O Governo afastou a possibilidade de usar os terrenos do atual Aeroporto Humberto Delgado para financiar a construção do novo aeroporto de Lisboa e alertou a ANA – Aeroportos de Portugal para a necessidade de rever as previsões de tráfego aéreo que sustentam o projeto. As duas posições, conhecidas nos últimos dias, reforçam o clima de prudência em torno de uma das obras públicas mais aguardadas das últimas décadas.
O ministro das Infraestruturas, Miguel Pinto Luz, garantiu que os terrenos da Portela não serão usados como contrapartida financeira para o novo aeroporto, sublinhando que qualquer decisão sobre o destino da atual infraestrutura será tomada em momento próprio. «Quero tranquilizar os portugueses, a posição do Governo é clara, os terrenos do aeroporto não serão utilizados para pagar o novo aeroporto», disse.
O Executivo pretende, assim, separar a discussão sobre o financiamento da nova infraestrutura da futura utilização da Portela, cuja desativação ainda não está confirmada. Em paralelo, o Governo comunicou à concessionária a necessidade de atualizar as projeções de crescimento do tráfego aéreo, consideradas desajustadas face à evolução recente do setor e às perspetivas de médio prazo. O alerta surge num contexto de revisão dos pressupostos técnicos e ambientais que deverão sustentar a decisão final sobre a localização e o modelo do novo aeroporto. O especialista em aviação Pedro Castro considera prudente a reavaliação e alerta para o risco de o país apostar num projeto sobredimensionado. «Gostaria de acreditar que, em determinado momento, alguém irá puxar o travão de emergência e explicar: Lisboa não comporta um aeroporto de 100 milhões de passageiros por ano, muito menos se uma grande proporção desses passageiros for composta por turistas», afirmou, defendendo que «a mobilidade aérea de 2040 para a frente não será certamente feita da forma como é hoje».

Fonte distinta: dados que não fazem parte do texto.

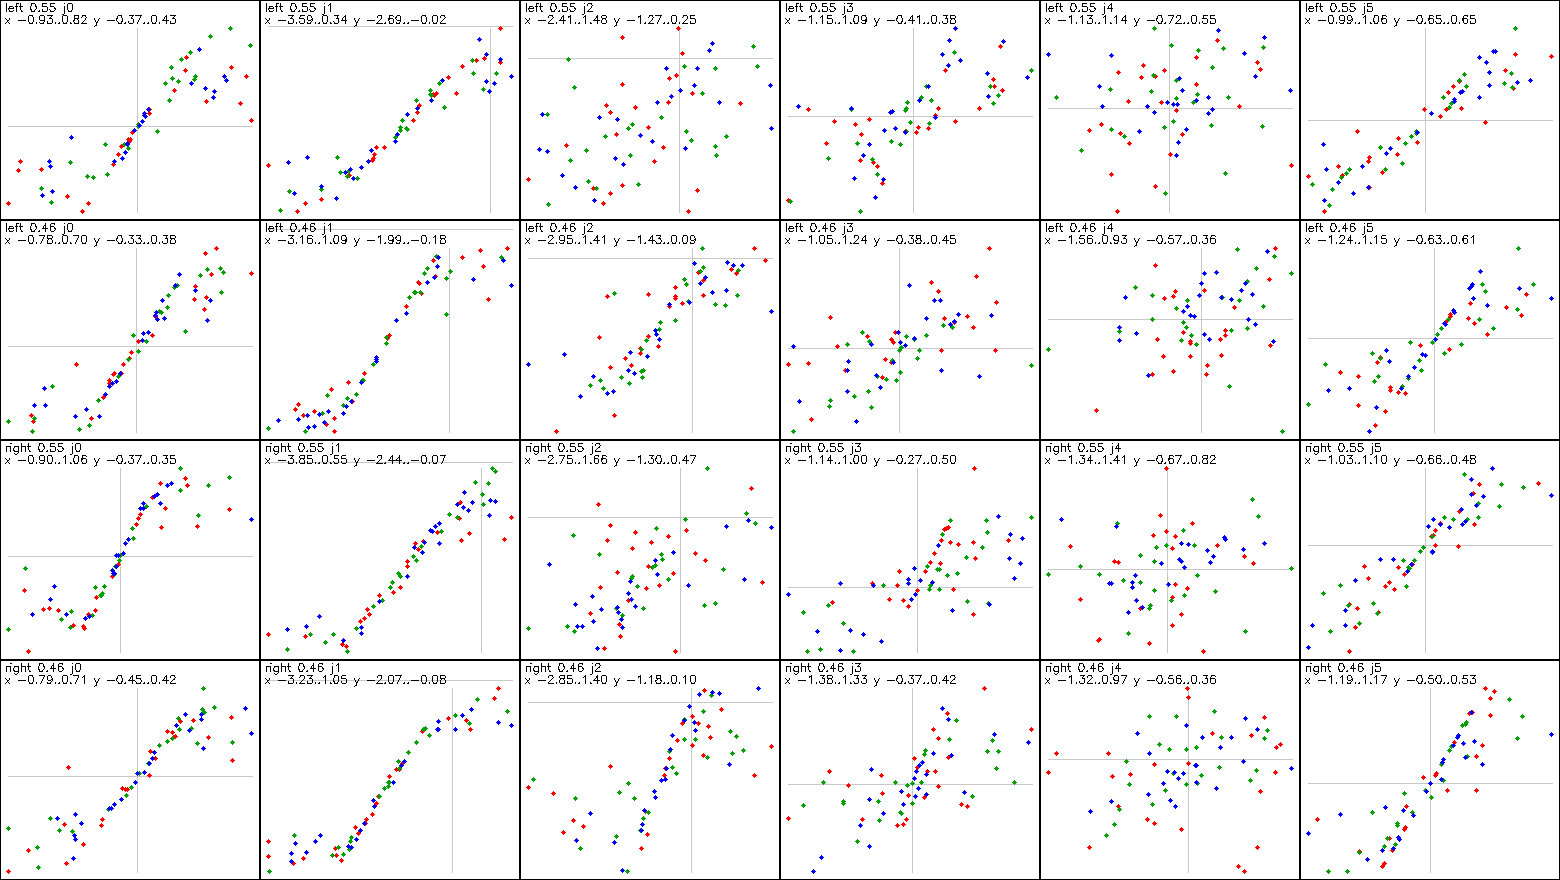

Pedro Castro recorda ainda que a indefinição sobre o futuro da Portela permanece total. «Este Governo ainda não sabe se vai fechar a Portela e, se fechar, ainda não sabe o que vai fazer à Portela. O mais provável é ninguém deste atual Governo estar em funções e envolvido no momento da decisão final sobre esses terrenos. Uma coisa é certa: há muitos interesses à volta daqueles terrenos», assinala.
Com a ANA a rever os seus estudos e o Governo a afastar soluções financeiras dependentes do património da Portela, o dossiê do novo aeroporto mantém-se em aberto, sem data para decisão definitiva.
Algumas alterações
Recorde-se que, esta semana, o Governo revelou que a maioria das propostas de alteração apresentadas pela ANA relativas ao novo aeroporto – nove no total – foi considerada «pertinente e amplamente consensual, destacando-se, a título de exemplo, a abertura para reduzir o comprimento máximo das pistas, o aumento da distância entre as pistas de forma a permitir uma operação tripla independente e o aumento do número de posições de estacionamento de contacto, ao permitir contemplar operação de embarque a pé», revelou em comunicado.
Por outro lado, revela ainda que «foram identificadas reservas apenas em duas matérias específicas, das nove propostas apresentadas, que serão objeto de análise técnica adicional», explicando que, enquanto decorre o processo legal de atualização formal das especificações, o Governo informou a concessionária que «considera viável que esta avance com a preparação dos relatórios subsequentes, nomeadamente o Relatório Ambiental e o Relatório Técnico, com base nas versões otimizadas das especificações que o Estado considera adequadas».
Uma das exigências do Governo é que a ANA reveja com urgência as previsões de tráfego do futuro aeroporto de Lisboa, alertando para um possível desalinhamento entre os cálculos apresentados e a realidade esperada nas próximas décadas.